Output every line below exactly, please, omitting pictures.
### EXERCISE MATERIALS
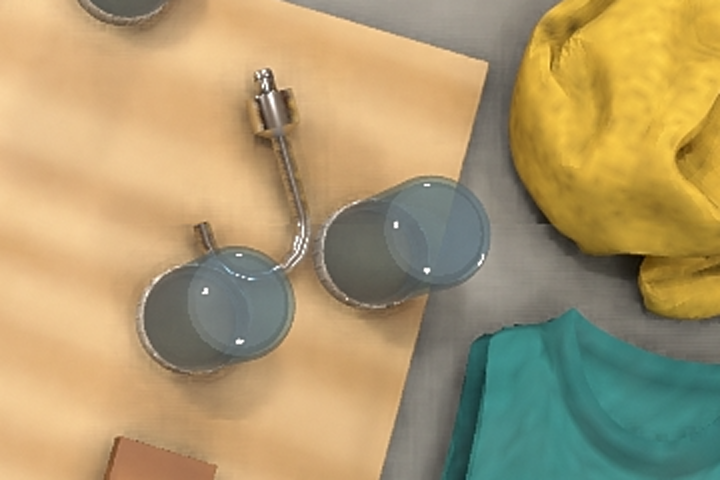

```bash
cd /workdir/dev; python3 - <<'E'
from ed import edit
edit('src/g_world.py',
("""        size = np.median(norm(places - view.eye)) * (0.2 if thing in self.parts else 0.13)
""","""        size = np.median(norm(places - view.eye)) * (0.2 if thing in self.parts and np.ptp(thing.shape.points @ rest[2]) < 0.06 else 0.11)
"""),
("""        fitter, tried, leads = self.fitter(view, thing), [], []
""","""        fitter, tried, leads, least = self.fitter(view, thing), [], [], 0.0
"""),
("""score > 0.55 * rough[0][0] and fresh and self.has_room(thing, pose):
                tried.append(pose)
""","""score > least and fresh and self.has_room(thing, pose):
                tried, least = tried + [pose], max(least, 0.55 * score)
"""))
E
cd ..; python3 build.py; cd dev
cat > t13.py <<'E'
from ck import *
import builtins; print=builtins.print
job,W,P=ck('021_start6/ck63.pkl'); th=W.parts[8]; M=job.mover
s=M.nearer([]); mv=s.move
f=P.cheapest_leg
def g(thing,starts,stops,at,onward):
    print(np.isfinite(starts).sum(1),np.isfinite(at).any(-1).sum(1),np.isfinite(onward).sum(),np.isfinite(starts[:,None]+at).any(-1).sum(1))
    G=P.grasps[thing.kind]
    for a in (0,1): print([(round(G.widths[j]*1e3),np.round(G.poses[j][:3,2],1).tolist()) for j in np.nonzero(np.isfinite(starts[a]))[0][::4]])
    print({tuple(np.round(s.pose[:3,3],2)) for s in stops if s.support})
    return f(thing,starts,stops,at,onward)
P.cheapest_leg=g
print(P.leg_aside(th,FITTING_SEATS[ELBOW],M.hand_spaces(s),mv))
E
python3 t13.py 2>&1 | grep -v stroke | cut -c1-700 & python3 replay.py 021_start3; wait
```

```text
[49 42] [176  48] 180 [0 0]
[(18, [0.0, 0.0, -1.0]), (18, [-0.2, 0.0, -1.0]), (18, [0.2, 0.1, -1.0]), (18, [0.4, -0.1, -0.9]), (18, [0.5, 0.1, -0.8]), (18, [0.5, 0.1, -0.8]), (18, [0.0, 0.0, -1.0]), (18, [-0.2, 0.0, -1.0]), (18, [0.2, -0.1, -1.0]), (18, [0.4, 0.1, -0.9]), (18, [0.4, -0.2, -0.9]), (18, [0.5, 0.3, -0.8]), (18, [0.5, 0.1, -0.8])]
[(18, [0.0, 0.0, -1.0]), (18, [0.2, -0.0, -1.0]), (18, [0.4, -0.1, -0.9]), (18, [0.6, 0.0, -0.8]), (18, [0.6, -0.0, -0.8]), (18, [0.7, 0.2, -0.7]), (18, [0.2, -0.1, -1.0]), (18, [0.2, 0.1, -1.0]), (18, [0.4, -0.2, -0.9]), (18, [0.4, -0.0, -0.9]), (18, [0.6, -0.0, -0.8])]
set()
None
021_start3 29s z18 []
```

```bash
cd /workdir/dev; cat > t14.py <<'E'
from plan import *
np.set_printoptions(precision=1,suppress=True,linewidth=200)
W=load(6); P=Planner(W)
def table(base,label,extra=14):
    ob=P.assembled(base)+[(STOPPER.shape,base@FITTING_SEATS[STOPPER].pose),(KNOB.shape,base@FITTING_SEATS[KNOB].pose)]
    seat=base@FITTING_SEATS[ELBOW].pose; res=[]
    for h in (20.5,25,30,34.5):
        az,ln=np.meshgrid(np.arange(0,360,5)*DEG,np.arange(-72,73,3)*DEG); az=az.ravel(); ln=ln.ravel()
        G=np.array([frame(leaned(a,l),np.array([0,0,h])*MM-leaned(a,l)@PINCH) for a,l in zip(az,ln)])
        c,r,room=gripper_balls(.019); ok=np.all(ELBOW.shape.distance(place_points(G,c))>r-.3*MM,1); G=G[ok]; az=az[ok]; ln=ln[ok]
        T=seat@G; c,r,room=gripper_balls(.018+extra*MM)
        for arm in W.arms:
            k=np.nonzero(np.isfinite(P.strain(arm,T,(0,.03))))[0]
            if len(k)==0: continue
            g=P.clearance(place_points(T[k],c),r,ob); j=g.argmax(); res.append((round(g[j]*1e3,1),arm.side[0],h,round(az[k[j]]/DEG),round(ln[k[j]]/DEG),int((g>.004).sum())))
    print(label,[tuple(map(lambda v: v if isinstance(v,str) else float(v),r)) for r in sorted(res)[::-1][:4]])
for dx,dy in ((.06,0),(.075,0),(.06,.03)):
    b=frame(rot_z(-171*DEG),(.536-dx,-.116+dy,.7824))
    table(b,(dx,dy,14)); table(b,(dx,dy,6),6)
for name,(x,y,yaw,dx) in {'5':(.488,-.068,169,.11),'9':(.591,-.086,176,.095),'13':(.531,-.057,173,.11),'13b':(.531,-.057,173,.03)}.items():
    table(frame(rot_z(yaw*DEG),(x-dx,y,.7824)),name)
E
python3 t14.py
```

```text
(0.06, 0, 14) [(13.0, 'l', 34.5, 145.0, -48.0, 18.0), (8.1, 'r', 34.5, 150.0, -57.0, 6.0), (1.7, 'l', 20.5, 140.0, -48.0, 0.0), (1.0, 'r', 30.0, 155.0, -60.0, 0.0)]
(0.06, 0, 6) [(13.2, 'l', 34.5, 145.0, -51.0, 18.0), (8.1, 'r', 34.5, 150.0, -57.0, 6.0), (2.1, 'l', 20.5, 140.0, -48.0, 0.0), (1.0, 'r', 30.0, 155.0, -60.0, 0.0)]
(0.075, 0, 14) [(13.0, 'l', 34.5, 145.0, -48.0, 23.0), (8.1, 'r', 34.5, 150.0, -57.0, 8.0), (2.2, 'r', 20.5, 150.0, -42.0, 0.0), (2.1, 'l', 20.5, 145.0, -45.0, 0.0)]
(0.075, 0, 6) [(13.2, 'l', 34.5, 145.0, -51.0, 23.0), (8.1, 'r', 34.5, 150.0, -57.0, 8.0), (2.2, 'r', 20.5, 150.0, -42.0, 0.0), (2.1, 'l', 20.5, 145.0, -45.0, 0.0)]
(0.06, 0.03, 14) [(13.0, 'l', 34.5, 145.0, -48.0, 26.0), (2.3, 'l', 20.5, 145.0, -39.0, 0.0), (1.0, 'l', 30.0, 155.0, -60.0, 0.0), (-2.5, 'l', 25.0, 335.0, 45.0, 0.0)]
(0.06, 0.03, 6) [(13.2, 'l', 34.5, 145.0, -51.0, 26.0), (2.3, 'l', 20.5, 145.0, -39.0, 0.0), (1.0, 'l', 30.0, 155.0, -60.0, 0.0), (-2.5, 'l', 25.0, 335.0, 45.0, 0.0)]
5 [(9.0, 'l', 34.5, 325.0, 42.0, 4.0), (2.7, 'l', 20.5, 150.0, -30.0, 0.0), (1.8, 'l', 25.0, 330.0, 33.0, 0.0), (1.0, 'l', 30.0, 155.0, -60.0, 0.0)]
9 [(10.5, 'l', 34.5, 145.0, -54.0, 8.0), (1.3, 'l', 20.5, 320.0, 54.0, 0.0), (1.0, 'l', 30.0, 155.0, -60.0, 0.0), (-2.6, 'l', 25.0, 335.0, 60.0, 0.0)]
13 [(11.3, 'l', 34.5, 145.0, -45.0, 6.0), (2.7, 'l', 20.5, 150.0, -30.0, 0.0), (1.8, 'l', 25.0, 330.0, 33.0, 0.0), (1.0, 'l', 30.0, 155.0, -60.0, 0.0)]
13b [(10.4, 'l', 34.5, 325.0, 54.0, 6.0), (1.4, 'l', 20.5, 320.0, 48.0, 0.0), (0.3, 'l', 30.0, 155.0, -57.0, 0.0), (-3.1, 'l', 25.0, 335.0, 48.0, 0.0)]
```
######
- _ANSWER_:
```bash
cd /workdir/dev; python3 - <<'E'
from ed import edit
edit('src/g_world.py',
("""        size = np.median(norm(places - view.eye)) * (0.2 if thing in self.parts else 0.13)
""","""        size = np.median(norm(places - view.eye)) * (0.2 if thing in self.parts and np.ptp(thing.shape.points @ rest[2]) < 0.06 else 0.11)
"""),
("""        fitter, tried, leads = self.fitter(view, thing), [], []
""","""        fitter, tried, leads, least = self.fitter(view, thing), [], [], 0.0
"""),
("""score > 0.55 * rough[0][0] and fresh and self.has_room(thing, pose):
                tried.append(pose)
""","""score > least and fresh and self.has_room(thing, pose):
                tried, least = tried + [pose], max(least, 0.55 * score)
"""))
E
cd ..; python3 build.py; cd dev
cat > t13.py <<'E'
from ck import *
import builtins; print=builtins.print
job,W,P=ck('021_start6/ck63.pkl'); th=W.parts[8]; M=job.mover
s=M.nearer([]); mv=s.move
f=P.cheapest_leg
def g(thing,starts,stops,at,onward):
    print(np.isfinite(starts).sum(1),np.isfinite(at).any(-1).sum(1),np.isfinite(onward).sum(),np.isfinite(starts[:,None]+at).any(-1).sum(1))
    G=P.grasps[thing.kind]
    for a in (0,1): print([(round(G.widths[j]*1e3),np.round(G.poses[j][:3,2],1).tolist()) for j in np.nonzero(np.isfinite(starts[a]))[0][::4]])
    print({tuple(np.round(s.pose[:3,3],2)) for s in stops if s.support})
    return f(thing,starts,stops,at,onward)
P.cheapest_leg=g
print(P.leg_aside(th,FITTING_SEATS[ELBOW],M.hand_spaces(s),mv))
E
python3 t13.py 2>&1 | grep -v stroke | cut -c1-700 & python3 replay.py 021_start3; wait
```

```text
[49 42] [176  48] 180 [0 0]
[(18, [0.0, 0.0, -1.0]), (18, [-0.2, 0.0, -1.0]), (18, [0.2, 0.1, -1.0]), (18, [0.4, -0.1, -0.9]), (18, [0.5, 0.1, -0.8]), (18, [0.5, 0.1, -0.8]), (18, [0.0, 0.0, -1.0]), (18, [-0.2, 0.0, -1.0]), (18, [0.2, -0.1, -1.0]), (18, [0.4, 0.1, -0.9]), (18, [0.4, -0.2, -0.9]), (18, [0.5, 0.3, -0.8]), (18, [0.5, 0.1, -0.8])]
[(18, [0.0, 0.0, -1.0]), (18, [0.2, -0.0, -1.0]), (18, [0.4, -0.1, -0.9]), (18, [0.6, 0.0, -0.8]), (18, [0.6, -0.0, -0.8]), (18, [0.7, 0.2, -0.7]), (18, [0.2, -0.1, -1.0]), (18, [0.2, 0.1, -1.0]), (18, [0.4, -0.2, -0.9]), (18, [0.4, -0.0, -0.9]), (18, [0.6, -0.0, -0.8])]
set()
None
021_start3 29s z18 []
```

```bash
cd /workdir/dev; cat > t14.py <<'E'
from plan import *
np.set_printoptions(precision=1,suppress=True,linewidth=200)
W=load(6); P=Planner(W)
def table(base,label,extra=14):
    ob=P.assembled(base)+[(STOPPER.shape,base@FITTING_SEATS[STOPPER].pose),(KNOB.shape,base@FITTING_SEATS[KNOB].pose)]
    seat=base@FITTING_SEATS[ELBOW].pose; res=[]
    for h in (20.5,25,30,34.5):
        az,ln=np.meshgrid(np.arange(0,360,5)*DEG,np.arange(-72,73,3)*DEG); az=az.ravel(); ln=ln.ravel()
        G=np.array([frame(leaned(a,l),np.array([0,0,h])*MM-leaned(a,l)@PINCH) for a,l in zip(az,ln)])
        c,r,room=gripper_balls(.019); ok=np.all(ELBOW.shape.distance(place_points(G,c))>r-.3*MM,1); G=G[ok]; az=az[ok]; ln=ln[ok]
        T=seat@G; c,r,room=gripper_balls(.018+extra*MM)
        for arm in W.arms:
            k=np.nonzero(np.isfinite(P.strain(arm,T,(0,.03))))[0]
            if len(k)==0: continue
            g=P.clearance(place_points(T[k],c),r,ob); j=g.argmax(); res.append((round(g[j]*1e3,1),arm.side[0],h,round(az[k[j]]/DEG),round(ln[k[j]]/DEG),int((g>.004).sum())))
    print(label,[tuple(map(lambda v: v if isinstance(v,str) else float(v),r)) for r in sorted(res)[::-1][:4]])
for dx,dy in ((.06,0),(.075,0),(.06,.03)):
    b=frame(rot_z(-171*DEG),(.536-dx,-.116+dy,.7824))
    table(b,(dx,dy,14)); table(b,(dx,dy,6),6)
for name,(x,y,yaw,dx) in {'5':(.488,-.068,169,.11),'9':(.591,-.086,176,.095),'13':(.531,-.057,173,.11),'13b':(.531,-.057,173,.03)}.items():
    table(frame(rot_z(yaw*DEG),(x-dx,y,.7824)),name)
E
python3 t14.py
```

```text
(0.06, 0, 14) [(13.0, 'l', 34.5, 145.0, -48.0, 18.0), (8.1, 'r', 34.5, 150.0, -57.0, 6.0), (1.7, 'l', 20.5, 140.0, -48.0, 0.0), (1.0, 'r', 30.0, 155.0, -60.0, 0.0)]
(0.06, 0, 6) [(13.2, 'l', 34.5, 145.0, -51.0, 18.0), (8.1, 'r', 34.5, 150.0, -57.0, 6.0), (2.1, 'l', 20.5, 140.0, -48.0, 0.0), (1.0, 'r', 30.0, 155.0, -60.0, 0.0)]
(0.075, 0, 14) [(13.0, 'l', 34.5, 145.0, -48.0, 23.0), (8.1, 'r', 34.5, 150.0, -57.0, 8.0), (2.2, 'r', 20.5, 150.0, -42.0, 0.0), (2.1, 'l', 20.5, 145.0, -45.0, 0.0)]
(0.075, 0, 6) [(13.2, 'l', 34.5, 145.0, -51.0, 23.0), (8.1, 'r', 34.5, 150.0, -57.0, 8.0), (2.2, 'r', 20.5, 150.0, -42.0, 0.0), (2.1, 'l', 20.5, 145.0, -45.0, 0.0)]
(0.06, 0.03, 14) [(13.0, 'l', 34.5, 145.0, -48.0, 26.0), (2.3, 'l', 20.5, 145.0, -39.0, 0.0), (1.0, 'l', 30.0, 155.0, -60.0, 0.0), (-2.5, 'l', 25.0, 335.0, 45.0, 0.0)]
(0.06, 0.03, 6) [(13.2, 'l', 34.5, 145.0, -51.0, 26.0), (2.3, 'l', 20.5, 145.0, -39.0, 0.0), (1.0, 'l', 30.0, 155.0, -60.0, 0.0), (-2.5, 'l', 25.0, 335.0, 45.0, 0.0)]
5 [(9.0, 'l', 34.5, 325.0, 42.0, 4.0), (2.7, 'l', 20.5, 150.0, -30.0, 0.0), (1.8, 'l', 25.0, 330.0, 33.0, 0.0), (1.0, 'l', 30.0, 155.0, -60.0, 0.0)]
9 [(10.5, 'l', 34.5, 145.0, -54.0, 8.0), (1.3, 'l', 20.5, 320.0, 54.0, 0.0), (1.0, 'l', 30.0, 155.0, -60.0, 0.0), (-2.6, 'l', 25.0, 335.0, 60.0, 0.0)]
13 [(11.3, 'l', 34.5, 145.0, -45.0, 6.0), (2.7, 'l', 20.5, 150.0, -30.0, 0.0), (1.8, 'l', 25.0, 330.0, 33.0, 0.0), (1.0, 'l', 30.0, 155.0, -60.0, 0.0)]
13b [(10.4, 'l', 34.5, 325.0, 54.0, 6.0), (1.4, 'l', 20.5, 320.0, 48.0, 0.0), (0.3, 'l', 30.0, 155.0, -57.0, 0.0), (-3.1, 'l', 25.0, 335.0, 48.0, 0.0)]
```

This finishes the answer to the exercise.